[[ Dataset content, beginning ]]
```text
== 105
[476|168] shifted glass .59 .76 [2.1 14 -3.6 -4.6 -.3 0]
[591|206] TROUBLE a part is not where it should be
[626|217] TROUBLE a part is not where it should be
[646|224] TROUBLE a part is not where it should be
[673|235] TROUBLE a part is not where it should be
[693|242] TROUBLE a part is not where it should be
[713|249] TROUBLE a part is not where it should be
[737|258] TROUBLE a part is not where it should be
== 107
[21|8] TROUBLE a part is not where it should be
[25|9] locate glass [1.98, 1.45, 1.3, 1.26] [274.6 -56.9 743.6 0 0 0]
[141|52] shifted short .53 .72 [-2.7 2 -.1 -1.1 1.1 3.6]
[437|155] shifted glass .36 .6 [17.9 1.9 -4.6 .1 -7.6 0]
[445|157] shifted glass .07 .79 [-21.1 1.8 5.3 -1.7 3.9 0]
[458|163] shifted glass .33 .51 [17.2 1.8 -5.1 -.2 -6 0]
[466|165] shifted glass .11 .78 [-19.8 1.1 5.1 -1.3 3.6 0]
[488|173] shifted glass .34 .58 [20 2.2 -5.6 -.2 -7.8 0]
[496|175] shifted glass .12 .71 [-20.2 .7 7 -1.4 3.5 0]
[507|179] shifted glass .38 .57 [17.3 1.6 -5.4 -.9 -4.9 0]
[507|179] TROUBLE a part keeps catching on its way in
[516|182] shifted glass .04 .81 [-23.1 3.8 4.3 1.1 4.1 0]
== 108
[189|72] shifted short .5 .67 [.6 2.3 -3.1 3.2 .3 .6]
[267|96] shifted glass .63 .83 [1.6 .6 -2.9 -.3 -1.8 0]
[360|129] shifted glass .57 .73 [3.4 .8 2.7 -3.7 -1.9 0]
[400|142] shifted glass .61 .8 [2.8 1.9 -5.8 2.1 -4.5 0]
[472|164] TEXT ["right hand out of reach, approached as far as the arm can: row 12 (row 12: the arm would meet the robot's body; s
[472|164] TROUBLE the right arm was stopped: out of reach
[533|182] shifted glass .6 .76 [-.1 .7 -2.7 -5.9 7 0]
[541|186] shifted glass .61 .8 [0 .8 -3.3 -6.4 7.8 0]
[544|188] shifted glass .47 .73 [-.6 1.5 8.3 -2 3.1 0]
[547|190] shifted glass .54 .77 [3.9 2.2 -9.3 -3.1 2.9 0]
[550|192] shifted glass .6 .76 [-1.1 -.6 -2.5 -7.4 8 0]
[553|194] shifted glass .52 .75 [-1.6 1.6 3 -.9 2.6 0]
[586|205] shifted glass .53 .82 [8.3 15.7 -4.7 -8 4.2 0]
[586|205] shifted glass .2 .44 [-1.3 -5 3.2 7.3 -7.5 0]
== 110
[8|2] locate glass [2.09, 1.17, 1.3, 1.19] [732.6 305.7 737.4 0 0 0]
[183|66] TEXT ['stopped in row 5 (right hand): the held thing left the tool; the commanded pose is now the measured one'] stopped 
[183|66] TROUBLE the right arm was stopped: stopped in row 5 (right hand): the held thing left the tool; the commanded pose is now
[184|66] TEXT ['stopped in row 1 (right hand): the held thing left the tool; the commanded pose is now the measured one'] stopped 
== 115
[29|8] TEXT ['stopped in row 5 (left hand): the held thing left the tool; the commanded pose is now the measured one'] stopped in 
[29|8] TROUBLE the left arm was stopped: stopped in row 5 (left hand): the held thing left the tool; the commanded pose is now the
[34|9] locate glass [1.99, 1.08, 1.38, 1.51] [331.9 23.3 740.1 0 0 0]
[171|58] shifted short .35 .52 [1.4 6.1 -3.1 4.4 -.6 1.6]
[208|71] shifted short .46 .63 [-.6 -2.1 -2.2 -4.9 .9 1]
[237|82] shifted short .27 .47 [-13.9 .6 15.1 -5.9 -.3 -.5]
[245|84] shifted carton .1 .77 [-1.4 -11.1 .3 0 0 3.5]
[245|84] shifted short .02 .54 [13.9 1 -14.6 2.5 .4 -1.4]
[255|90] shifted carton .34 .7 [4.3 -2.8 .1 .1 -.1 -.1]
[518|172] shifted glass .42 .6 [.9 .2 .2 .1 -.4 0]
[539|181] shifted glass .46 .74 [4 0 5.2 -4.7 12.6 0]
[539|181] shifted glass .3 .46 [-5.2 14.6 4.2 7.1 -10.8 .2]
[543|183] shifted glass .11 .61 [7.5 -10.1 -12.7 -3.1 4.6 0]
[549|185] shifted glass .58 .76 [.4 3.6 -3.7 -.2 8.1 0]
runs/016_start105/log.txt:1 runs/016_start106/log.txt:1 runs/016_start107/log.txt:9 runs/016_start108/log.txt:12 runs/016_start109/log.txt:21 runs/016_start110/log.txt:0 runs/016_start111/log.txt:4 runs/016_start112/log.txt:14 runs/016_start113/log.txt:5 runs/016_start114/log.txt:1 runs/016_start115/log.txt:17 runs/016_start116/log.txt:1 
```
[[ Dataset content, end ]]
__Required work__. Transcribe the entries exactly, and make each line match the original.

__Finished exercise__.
```text
== 105
[476|168] shifted glass .59 .76 [2.1 14 -3.6 -4.6 -.3 0]
[591|206] TROUBLE a part is not where it should be
[626|217] TROUBLE a part is not where it should be
[646|224] TROUBLE a part is not where it should be
[673|235] TROUBLE a part is not where it should be
[693|242] TROUBLE a part is not where it should be
[713|249] TROUBLE a part is not where it should be
[737|258] TROUBLE a part is not where it should be
== 107
[21|8] TROUBLE a part is not where it should be
[25|9] locate glass [1.98, 1.45, 1.3, 1.26] [274.6 -56.9 743.6 0 0 0]
[141|52] shifted short .53 .72 [-2.7 2 -.1 -1.1 1.1 3.6]
[437|155] shifted glass .36 .6 [17.9 1.9 -4.6 .1 -7.6 0]
[445|157] shifted glass .07 .79 [-21.1 1.8 5.3 -1.7 3.9 0]
[458|163] shifted glass .33 .51 [17.2 1.8 -5.1 -.2 -6 0]
[466|165] shifted glass .11 .78 [-19.8 1.1 5.1 -1.3 3.6 0]
[488|173] shifted glass .34 .58 [20 2.2 -5.6 -.2 -7.8 0]
[496|175] shifted glass .12 .71 [-20.2 .7 7 -1.4 3.5 0]
[507|179] shifted glass .38 .57 [17.3 1.6 -5.4 -.9 -4.9 0]
[507|179] TROUBLE a part keeps catching on its way in
[516|182] shifted glass .04 .81 [-23.1 3.8 4.3 1.1 4.1 0]
== 108
[189|72] shifted short .5 .67 [.6 2.3 -3.1 3.2 .3 .6]
[267|96] shifted glass .63 .83 [1.6 .6 -2.9 -.3 -1.8 0]
[360|129] shifted glass .57 .73 [3.4 .8 2.7 -3.7 -1.9 0]
[400|142] shifted glass .61 .8 [2.8 1.9 -5.8 2.1 -4.5 0]
[472|164] TEXT ["right hand out of reach, approached as far as the arm can: row 12 (row 12: the arm would meet the robot's body; s
[472|164] TROUBLE the right arm was stopped: out of reach
[533|182] shifted glass .6 .76 [-.1 .7 -2.7 -5.9 7 0]
[541|186] shifted glass .61 .8 [0 .8 -3.3 -6.4 7.8 0]
[544|188] shifted glass .47 .73 [-.6 1.5 8.3 -2 3.1 0]
[547|190] shifted glass .54 .77 [3.9 2.2 -9.3 -3.1 2.9 0]
[550|192] shifted glass .6 .76 [-1.1 -.6 -2.5 -7.4 8 0]
[553|194] shifted glass .52 .75 [-1.6 1.6 3 -.9 2.6 0]
[586|205] shifted glass .53 .82 [8.3 15.7 -4.7 -8 4.2 0]
[586|205] shifted glass .2 .44 [-1.3 -5 3.2 7.3 -7.5 0]
== 110
[8|2] locate glass [2.09, 1.17, 1.3, 1.19] [732.6 305.7 737.4 0 0 0]
[183|66] TEXT ['stopped in row 5 (right hand): the held thing left the tool; the commanded pose is now the measured one'] stopped 
[183|66] TROUBLE the right arm was stopped: stopped in row 5 (right hand): the held thing left the tool; the commanded pose is now
[184|66] TEXT ['stopped in row 1 (right hand): the held thing left the tool; the commanded pose is now the measured one'] stopped 
== 115
[29|8] TEXT ['stopped in row 5 (left hand): the held thing left the tool; the commanded pose is now the measured one'] stopped in 
[29|8] TROUBLE the left arm was stopped: stopped in row 5 (left hand): the held thing left the tool; the commanded pose is now the
[34|9] locate glass [1.99, 1.08, 1.38, 1.51] [331.9 23.3 740.1 0 0 0]
[171|58] shifted short .35 .52 [1.4 6.1 -3.1 4.4 -.6 1.6]
[208|71] shifted short .46 .63 [-.6 -2.1 -2.2 -4.9 .9 1]
[237|82] shifted short .27 .47 [-13.9 .6 15.1 -5.9 -.3 -.5]
[245|84] shifted carton .1 .77 [-1.4 -11.1 .3 0 0 3.5]
[245|84] shifted short .02 .54 [13.9 1 -14.6 2.5 .4 -1.4]
[255|90] shifted carton .34 .7 [4.3 -2.8 .1 .1 -.1 -.1]
[518|172] shifted glass .42 .6 [.9 .2 .2 .1 -.4 0]
[539|181] shifted glass .46 .74 [4 0 5.2 -4.7 12.6 0]
[539|181] shifted glass .3 .46 [-5.2 14.6 4.2 7.1 -10.8 .2]
[543|183] shifted glass .11 .61 [7.5 -10.1 -12.7 -3.1 4.6 0]
[549|185] shifted glass .58 .76 [.4 3.6 -3.7 -.2 8.1 0]
runs/016_start105/log.txt:1 runs/016_start106/log.txt:1 runs/016_start107/log.txt:9 runs/016_start108/log.txt:12 runs/016_start109/log.txt:21 runs/016_start110/log.txt:0 runs/016_start111/log.txt:4 runs/016_start112/log.txt:14 runs/016_start113/log.txt:5 runs/016_start114/log.txt:1 runs/016_start115/log.txt:17 runs/016_start116/log.txt:1 
```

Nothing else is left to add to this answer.